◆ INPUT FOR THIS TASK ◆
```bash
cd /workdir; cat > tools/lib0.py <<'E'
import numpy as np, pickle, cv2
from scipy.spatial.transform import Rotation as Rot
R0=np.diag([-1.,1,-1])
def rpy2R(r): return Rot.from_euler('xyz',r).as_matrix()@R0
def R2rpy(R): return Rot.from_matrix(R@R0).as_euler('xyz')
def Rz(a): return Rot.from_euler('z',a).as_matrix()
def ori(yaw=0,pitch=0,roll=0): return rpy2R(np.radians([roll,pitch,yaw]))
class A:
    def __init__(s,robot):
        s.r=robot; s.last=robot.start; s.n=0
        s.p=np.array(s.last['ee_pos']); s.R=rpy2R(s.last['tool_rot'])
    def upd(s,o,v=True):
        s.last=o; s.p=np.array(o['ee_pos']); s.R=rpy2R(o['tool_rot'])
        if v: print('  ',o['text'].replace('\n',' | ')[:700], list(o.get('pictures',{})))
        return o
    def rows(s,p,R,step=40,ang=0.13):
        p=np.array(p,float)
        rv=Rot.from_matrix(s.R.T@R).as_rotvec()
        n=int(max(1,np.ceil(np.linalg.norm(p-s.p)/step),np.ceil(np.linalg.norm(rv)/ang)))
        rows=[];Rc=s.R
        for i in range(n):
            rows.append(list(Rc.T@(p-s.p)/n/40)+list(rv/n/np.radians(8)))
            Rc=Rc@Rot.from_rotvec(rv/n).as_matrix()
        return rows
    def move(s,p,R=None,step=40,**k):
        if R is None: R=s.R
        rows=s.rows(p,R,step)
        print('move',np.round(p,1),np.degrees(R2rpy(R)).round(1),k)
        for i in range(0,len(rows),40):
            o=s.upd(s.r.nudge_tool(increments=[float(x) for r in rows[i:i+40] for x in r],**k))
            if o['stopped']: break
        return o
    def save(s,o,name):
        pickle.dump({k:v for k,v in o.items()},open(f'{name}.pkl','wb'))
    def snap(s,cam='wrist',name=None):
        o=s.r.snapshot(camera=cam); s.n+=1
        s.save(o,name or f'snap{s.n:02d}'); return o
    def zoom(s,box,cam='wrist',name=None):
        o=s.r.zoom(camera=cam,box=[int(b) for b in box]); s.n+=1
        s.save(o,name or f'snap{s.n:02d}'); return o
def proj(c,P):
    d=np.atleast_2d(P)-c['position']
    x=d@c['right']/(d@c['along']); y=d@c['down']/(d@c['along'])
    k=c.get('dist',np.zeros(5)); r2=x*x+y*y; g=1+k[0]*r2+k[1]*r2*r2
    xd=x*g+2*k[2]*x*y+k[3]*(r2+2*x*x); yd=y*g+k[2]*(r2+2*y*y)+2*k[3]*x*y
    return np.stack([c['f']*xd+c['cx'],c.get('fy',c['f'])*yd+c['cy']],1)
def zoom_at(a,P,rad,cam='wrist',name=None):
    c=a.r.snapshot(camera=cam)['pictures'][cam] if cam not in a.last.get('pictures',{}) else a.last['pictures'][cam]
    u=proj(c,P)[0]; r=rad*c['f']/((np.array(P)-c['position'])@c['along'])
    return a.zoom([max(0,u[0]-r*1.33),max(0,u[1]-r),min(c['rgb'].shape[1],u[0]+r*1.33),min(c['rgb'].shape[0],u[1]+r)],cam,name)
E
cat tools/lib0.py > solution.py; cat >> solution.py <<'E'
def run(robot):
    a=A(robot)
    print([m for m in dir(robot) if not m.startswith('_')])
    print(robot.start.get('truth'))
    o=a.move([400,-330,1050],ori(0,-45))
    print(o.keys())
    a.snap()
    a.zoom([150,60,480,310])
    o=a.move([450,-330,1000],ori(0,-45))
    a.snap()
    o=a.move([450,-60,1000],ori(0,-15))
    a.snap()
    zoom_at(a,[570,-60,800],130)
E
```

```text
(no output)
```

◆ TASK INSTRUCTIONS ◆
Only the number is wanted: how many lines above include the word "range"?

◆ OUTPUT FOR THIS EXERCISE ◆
2